Wednesday, February 8, 2017

Before Plan 9

Before Plan 9: Plans 1-8 From Outer Space
© 2012 various authors
354 pages


TV Producer:"About the title...it's highly inflammatory. What if we changed it to 'Plan 9 from Outer Space'?"
Ed Wood: ...that's ridiculous. 
(From Ed Wood, starring Johnny Depp)



Greetings, my friends. We are all interested in the future, for that is where you and I shall spend the rest! of our lives. But this is not a book about the future, it is one about the past. Specifically, it's a prequel to the 1950s cult classic, Plan 9 from Outer Space.  For those who have never experience the particular pleasure of it,  the film features aliens making contact with Earth,  who have hopes of convincing us not to blow up the universe by creating three "zombies", two of whom are actually vampires.   I watched it a few weeks ago as part of a series of 1950s SF (along with Them! The Beast from 20,000 Fanthoms, Satellite in the Sky, and World Without End) and have since become morbidly fascinated with the work of Ed Wood.

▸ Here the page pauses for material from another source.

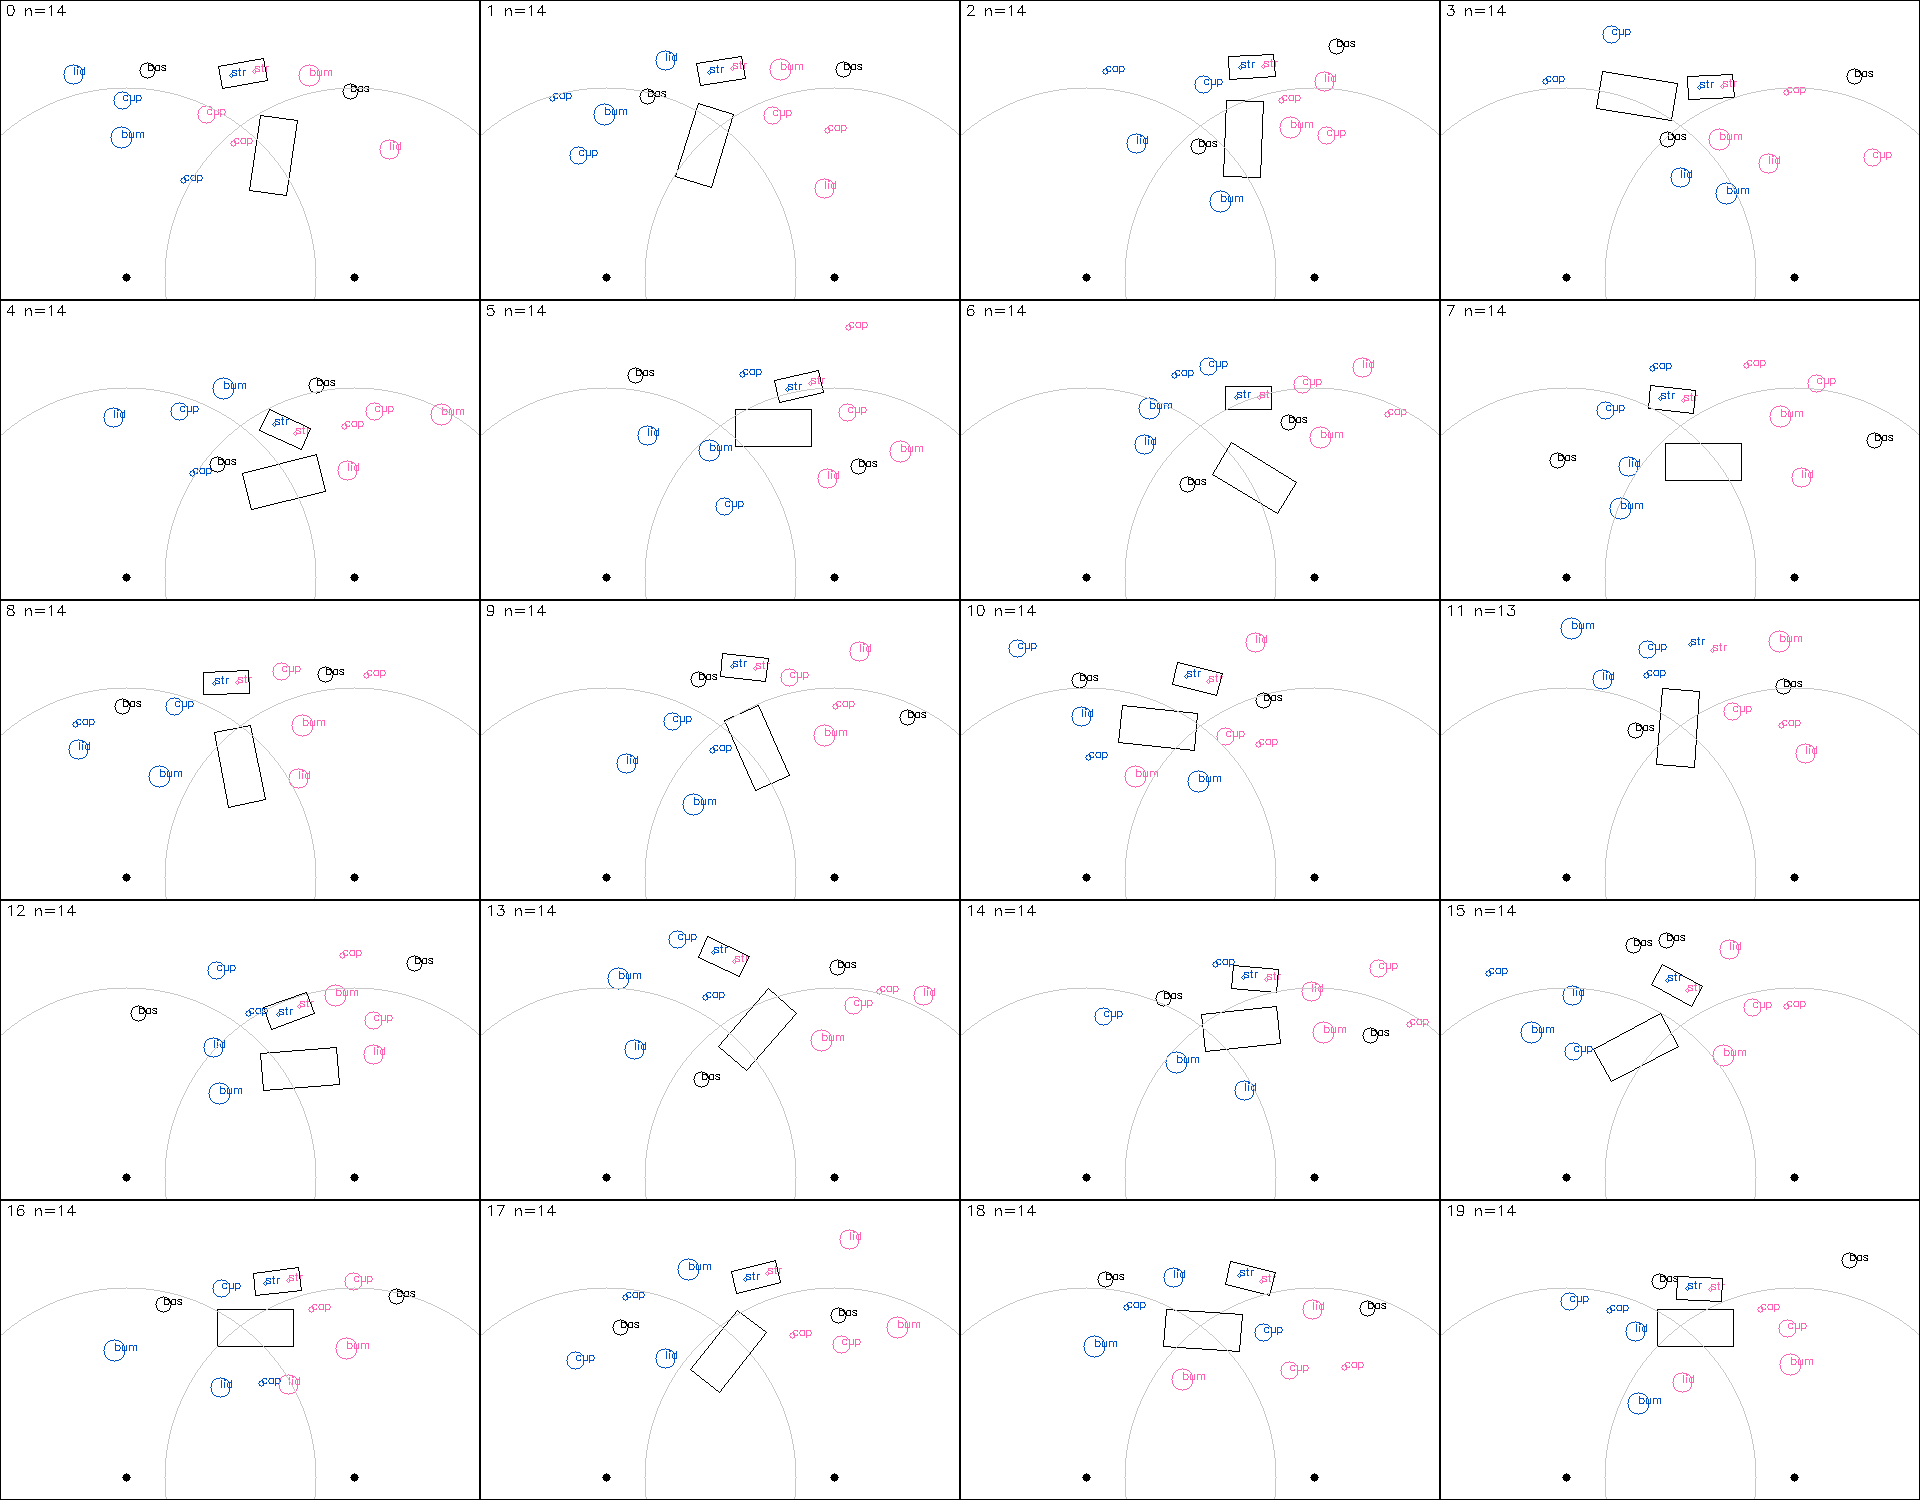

How could I resist this little volume, each story-chapter documenting the nine previous plans that the mysterious aliens visited upon the Earth?    Like the movie, this book of tales is more comedic than thrilling, and by plan 8 the novelty had worn off on me entirely.  The premise is that roughly since the Age of the Dinosaurs, the same group of aliens has been cloning itself and maintaining a watch over Earth, attempting to persuade Earthings (first intelligent dinosaurs, then humans) not to blow up the galaxy.  The stories are most clever early on, as the authors insert the aliens into the tale of Odysessus (turns out all those gods and monsters were alien creatures, who knew?), ancient Egypt (aliens did build the pyramids!), and the story of the Pied Piper.    There are numerous references to other SF stories and legends -- Roswell, obviously --  and even one particularly funny hat-tip to Ed Wood himself. In a chapter set in Victorian America, a scientist named Glen must pretend to be a woman to find out where mind-control corsets are taking all the wives of his village; naturally, he asks people to call him Glenda.  The Nazi antics seem like something out of an old Captain America plot (Heil Hydra!), and then we get a bunch of monster movies towards the end.   Some references attempt to explain the silliness of the film, like the alien saucers being suspended by wires:  an alien complains that Earth's atmosphere is so turbulent that their ships are damaged and having to be towed by other ships in higher orbits.

If you find Plan 9 from Outer Space to be in the "so bad it's good" kind of movie,  you may enjoy these little stories to a degree.  My enthusiasm waned after the Victorian story, which I think is my favorite.